İnşaat işçilerinin dünyasından seslenen ‘Babamın Kanatları’ ve erkek egemen toplumda statüsüne bakılmaksızın kadının çıkmazlarına bizi sürükleyen Ustaoğlu’nun ‘Tereddüt’ü Altın Portakal’dan eli boş dönmez

Antalya’dan Tereddüt ve Babamın Kanatları

CANAN AYDIN canan1aydin@gmail.com @kuzeydogu

Güneşe Yolculuk, Bulutları Beklerken, Pandora’nın Kutusu, Araf ve ardından gelen Tereddüt. Türkiye’nin en değerli kadın yönetmenlerinden olan Yeşim Ustaoğlu’nun yeni filmi ‘Tereddüt’. Bir önceki filmi Araf’ın kahramanı Zehra ile kadın dünyasına ve erkek egemen dünyada kadının çıkmazlarına bizi sürükleyen yönetmen Ustaoğlu, yeni filmi ‘Tereddüt’te bunu biraz daha ileriye taşıyor. Ustaoğlu, toplumun farklı kesimlerinden iki kadın; ki bunlardan kasabalı Elmas daha kız çocuğu denecek yaşta, bir diğeri ise onun elinden tutan beyaz yakalı bir psikolog olan Şehnaz. Tereddüt’te kasabada yolları kesişen aynı ama farklı iki genç kadının birbirine çarpan ve dönüşen hayatlarına tanık oluyoruz. Bu tanıklık filmin atmosferinde yaratıldığı gibi dalga dalga çarparak sert bir hesaplaşmaya götürüyor.
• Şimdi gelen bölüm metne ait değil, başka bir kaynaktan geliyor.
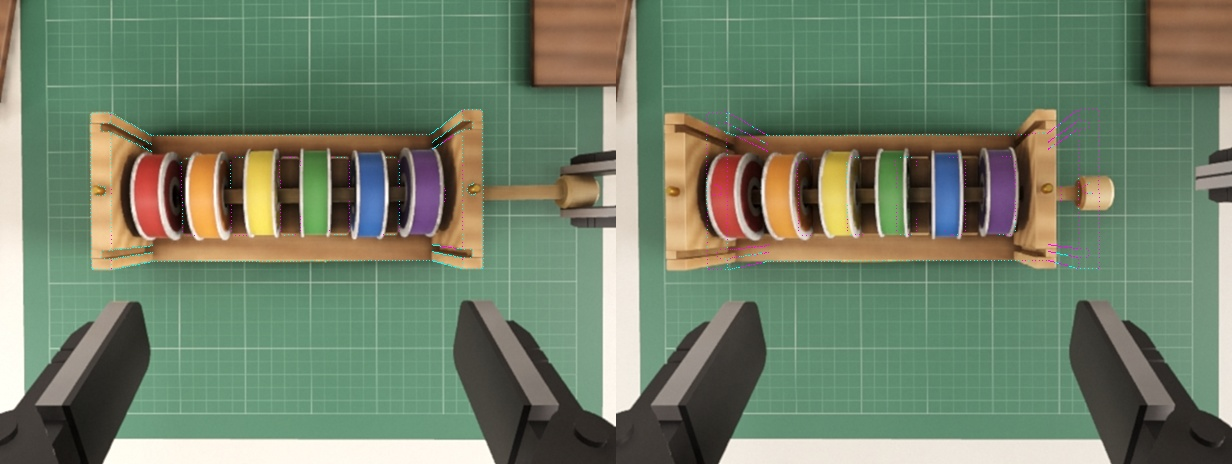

Toronto Film Festivali’nde ilk kez seyirci karşısına çıkan film önceki akşam Antalya Film Festivali’nde prömiyeri’ni yaptı. Festivalin Ulusal ve Uluslararası yarışma filmlerinden olan ‘Tereddüt’ sanırım Altın Portakal heykelciğini evine götürecek en güçlü adaylardan. Filmin derin ve zor yükünü omuzlarında taşıyan, Elmas karakterine hayat veren genç oyuncu Ecem Uzun’un performansına diyecek tek bir söz yok. Keza psikolog Şehnaz’ın dünyasına bizi sürükleyen Funda Eryiğit’in sergilemiş olduğu oyunculuk takdire şayan. Filmin diğer üç önemli ismi ise Mehmet Kurtuluş, Okan Yalabık ve Serkan Keskin. Seyircinin de yoğun ilgi gösterdiği, merdiven basamaklarının dolup taştığı, hatta ve hatta koltuk kavgalarının bile yapıldığı filmin festivalden eli boş dönmeyeceği kesin.

‘Babamın Kanatları’
“İnsanın hayalleri olmasa, kafasındaki resimler olmasa hayatın ne anlamı var!” Bu replik oturamayacağı toplu konut şantiyesinde çalışan ve orada sevdiğiyle oturma hayalleri kuran ‘Babamın Kanatları’ filmindeki ‘Yusuf’a ait. Yusuf ve amcası birer depremzede. Van’da ailelerini bırakıp üç kuruş alabilmek için İstanbul’da bir gökdelen inşaatında çalışıyorlar. Yönetmen koltuğunda Kıvanç Sezer’in oturduğu film, emek sömürüsünün tavan yaptığı inşaat işçilerinin dünyasından bize seslenen ‘Babamın Kanatları’ var olan düzene sağlam bir gönderme. Filmde, “Kötü hastalığa” yakalandığını öğrenen inşaat işçisi İbrahim hayat veren isim ise Adana Film Festivali’nin de En İyi Erkek Oyuncu ödülünü alan sinema emektarı Menderes Samancılar. İbrahim’in içinde bulunduğu yaşam ile ölüm arasındaki içsel yolculuğuna bizi dahil eden Menderes Samancılar belli ki sadece festivalin değil gönüllerin kazananı oluyor. Bize o dünyada neler olduğunu bir kez daha hatırlatan film belli ki Altın Portakal’dan da eli boş dönmeyecek.